И Сигвальди рассказал.
— А третье предсказание? — печально осведомился епископ. — Помимо смерти его матери и войны с Данией?
— Третье — самое плохое. Даг предаст отца и погубит Йомс.
— Пальнатоки не сказал об этом сыну?
— Найдутся те, кто расскажет, — мрачно пообещал Сигвальди. — Вы можете не верить, но найдутся многие, кто верит.
— А чего хотите вы? — проницательно глянул клирик. — Вряд ли вы увлечены судьбой парня.
— Я хочу процветания Йомсу. Я не хочу, чтобы против Токи затевали тяжбу верные ему люди.
— Честный ответ. — Отец Поппо подергал себя за губу. — И что мы можем сделать вместе?
— Так вот, когда придет время мира, мы можем с вами вместе позаботиться о сыне Токи, — настойчиво ласково продолжал Сигвальди, — раз мы оба любим его. А вы ему сполна отплатите за ваше спасение.
— Что же я должен сделать? — подобрался епископ.

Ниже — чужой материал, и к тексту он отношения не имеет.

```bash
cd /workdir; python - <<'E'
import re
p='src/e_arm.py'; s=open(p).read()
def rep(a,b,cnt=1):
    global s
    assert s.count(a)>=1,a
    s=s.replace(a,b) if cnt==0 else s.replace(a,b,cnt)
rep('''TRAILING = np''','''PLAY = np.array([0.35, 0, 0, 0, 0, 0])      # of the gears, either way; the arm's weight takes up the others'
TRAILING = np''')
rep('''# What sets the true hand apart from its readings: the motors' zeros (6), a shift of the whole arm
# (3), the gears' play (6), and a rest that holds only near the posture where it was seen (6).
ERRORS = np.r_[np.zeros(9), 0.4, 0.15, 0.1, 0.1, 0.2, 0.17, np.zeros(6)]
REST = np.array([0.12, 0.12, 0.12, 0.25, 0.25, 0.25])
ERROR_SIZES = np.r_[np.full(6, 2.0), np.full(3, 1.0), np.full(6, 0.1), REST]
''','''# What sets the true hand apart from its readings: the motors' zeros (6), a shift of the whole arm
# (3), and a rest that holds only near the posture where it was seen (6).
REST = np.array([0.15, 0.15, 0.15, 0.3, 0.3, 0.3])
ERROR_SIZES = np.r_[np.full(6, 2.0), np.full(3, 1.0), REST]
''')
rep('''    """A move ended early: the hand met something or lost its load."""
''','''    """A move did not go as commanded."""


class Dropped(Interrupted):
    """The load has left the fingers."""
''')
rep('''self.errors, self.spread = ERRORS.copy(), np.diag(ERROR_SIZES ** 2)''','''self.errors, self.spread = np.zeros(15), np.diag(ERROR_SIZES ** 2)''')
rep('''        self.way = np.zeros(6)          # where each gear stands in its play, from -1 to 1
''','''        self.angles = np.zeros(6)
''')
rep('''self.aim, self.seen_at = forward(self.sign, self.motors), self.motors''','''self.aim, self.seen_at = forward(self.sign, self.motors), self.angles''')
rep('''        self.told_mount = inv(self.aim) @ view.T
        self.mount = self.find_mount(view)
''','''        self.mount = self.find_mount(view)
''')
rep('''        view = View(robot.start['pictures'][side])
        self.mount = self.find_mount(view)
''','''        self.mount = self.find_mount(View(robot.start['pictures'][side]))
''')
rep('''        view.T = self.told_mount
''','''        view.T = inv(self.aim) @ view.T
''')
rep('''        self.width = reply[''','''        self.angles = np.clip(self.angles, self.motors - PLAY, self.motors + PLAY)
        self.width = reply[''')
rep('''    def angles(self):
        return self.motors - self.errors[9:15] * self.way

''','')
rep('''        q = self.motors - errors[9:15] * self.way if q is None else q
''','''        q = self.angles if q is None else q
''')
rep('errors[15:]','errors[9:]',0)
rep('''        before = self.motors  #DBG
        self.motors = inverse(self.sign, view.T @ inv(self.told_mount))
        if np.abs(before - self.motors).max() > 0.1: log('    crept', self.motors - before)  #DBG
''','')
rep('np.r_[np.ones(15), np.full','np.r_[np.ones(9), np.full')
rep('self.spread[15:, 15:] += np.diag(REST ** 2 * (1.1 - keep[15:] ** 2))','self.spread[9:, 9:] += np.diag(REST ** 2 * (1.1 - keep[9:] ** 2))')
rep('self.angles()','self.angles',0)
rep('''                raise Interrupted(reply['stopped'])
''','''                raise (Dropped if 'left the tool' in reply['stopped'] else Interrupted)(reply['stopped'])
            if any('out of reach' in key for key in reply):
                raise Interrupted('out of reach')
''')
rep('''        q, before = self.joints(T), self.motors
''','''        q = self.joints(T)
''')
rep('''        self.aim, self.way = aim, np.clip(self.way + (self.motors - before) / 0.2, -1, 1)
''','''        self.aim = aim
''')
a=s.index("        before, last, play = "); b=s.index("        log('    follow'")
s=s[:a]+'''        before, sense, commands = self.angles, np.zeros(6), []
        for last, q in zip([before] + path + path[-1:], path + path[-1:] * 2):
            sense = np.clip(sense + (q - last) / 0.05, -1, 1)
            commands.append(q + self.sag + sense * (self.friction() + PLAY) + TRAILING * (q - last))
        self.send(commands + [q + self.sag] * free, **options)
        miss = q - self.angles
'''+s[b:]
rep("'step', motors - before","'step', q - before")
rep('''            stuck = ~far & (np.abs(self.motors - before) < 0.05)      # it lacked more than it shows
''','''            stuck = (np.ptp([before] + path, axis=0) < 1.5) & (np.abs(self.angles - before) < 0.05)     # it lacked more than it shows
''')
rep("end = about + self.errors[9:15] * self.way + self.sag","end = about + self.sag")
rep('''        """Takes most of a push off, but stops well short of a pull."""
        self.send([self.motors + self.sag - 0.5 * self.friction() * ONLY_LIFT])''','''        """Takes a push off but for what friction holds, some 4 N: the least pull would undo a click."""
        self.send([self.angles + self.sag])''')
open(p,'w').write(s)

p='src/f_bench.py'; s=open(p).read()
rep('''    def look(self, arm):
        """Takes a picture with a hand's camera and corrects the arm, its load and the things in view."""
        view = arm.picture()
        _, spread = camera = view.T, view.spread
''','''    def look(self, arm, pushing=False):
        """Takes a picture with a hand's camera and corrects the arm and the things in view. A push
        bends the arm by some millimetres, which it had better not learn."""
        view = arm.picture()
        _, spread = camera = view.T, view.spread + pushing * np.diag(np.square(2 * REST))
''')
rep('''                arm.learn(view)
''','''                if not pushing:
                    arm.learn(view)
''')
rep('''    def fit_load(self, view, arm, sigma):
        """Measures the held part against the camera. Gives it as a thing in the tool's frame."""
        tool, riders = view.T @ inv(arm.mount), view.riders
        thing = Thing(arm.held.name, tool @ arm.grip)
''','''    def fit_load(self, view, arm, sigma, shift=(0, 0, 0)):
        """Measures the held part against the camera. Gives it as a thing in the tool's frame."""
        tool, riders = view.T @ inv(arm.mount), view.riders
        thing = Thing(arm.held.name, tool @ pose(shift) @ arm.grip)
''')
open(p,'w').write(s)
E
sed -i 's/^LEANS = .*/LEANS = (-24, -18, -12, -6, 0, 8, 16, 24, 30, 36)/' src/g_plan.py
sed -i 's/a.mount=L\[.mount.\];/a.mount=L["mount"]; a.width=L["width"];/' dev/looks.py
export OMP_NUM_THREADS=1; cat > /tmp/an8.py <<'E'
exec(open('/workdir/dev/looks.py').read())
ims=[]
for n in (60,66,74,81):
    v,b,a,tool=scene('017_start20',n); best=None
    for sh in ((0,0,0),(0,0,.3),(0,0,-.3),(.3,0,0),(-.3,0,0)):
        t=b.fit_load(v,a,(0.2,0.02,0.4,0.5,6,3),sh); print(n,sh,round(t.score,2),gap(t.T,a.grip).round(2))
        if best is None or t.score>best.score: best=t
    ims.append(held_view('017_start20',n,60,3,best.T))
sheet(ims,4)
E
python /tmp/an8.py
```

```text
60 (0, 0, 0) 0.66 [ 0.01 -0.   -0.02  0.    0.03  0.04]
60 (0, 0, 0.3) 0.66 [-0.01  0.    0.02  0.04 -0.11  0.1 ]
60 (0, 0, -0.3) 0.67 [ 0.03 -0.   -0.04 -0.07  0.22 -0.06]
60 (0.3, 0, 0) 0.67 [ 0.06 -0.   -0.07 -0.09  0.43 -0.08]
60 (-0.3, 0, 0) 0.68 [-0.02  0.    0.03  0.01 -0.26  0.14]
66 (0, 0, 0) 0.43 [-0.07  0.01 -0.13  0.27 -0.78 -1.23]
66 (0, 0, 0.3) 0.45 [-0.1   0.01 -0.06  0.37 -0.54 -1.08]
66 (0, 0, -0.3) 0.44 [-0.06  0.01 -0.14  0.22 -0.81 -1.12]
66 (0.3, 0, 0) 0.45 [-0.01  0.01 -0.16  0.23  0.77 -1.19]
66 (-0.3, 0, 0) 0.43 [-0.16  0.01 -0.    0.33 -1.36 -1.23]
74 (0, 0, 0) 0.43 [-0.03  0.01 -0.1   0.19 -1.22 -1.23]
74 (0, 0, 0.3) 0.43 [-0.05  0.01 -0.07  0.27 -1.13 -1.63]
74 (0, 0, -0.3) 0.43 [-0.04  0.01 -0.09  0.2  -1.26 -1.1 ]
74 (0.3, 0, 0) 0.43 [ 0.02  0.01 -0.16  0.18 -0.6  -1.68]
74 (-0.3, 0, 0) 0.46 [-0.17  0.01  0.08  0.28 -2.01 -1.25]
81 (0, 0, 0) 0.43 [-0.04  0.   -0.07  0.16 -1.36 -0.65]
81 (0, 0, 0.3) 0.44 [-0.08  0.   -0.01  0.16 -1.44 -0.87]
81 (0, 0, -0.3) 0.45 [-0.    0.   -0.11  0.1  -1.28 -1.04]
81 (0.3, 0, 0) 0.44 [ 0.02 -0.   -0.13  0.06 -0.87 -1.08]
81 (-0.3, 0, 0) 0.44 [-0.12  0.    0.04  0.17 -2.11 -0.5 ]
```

— То, что сделал бы любящий отец для своего сына. Увезите его.
Глава тридцать девятая,
в которой Белый бог кроит новые карты, а отец предает сына
Под грохот барабанов армии Оттона вторично перешли в наступление. Второй попытке предшествовала глубокая разведка. Строители подняли несколько высоких башен, вдоль всех изломов Даневирке, чтобы оттуда, с продуваемых ветрами качающихся площадок, наблюдать за врагом. Башни находились за пределами полета обычной стрелы, но стрелометы Синезубого периодически пришпиливали шпионов к хлипким сосновым доскам. В обход вала император послал десятки лазутчиков. В основном — из тех же данов, беглых преступников, скрывавшихся от правосудия на чужбине. Иных поймали и пытали, но некоторые вернулись обратно с ценными сведениями. Главная новость сводилась к тому, что Харальду больше не собрать подмогу. Харальд тоже засылал шпионов, и выловить всех в громадном лагере никто не мог. Они легко просачивались через кордоны, подсаживались к кострам, заводили беседы. Кого ловили — пытали жестоко и с удовольствием, выспрашивая про планы врага. Однако рядовым не положено знать мысли вершителей. Поэтому, после недели раздумий и совещаний, так и не вычислив хитрости друг друга, вожди почти одновременно подняли полки.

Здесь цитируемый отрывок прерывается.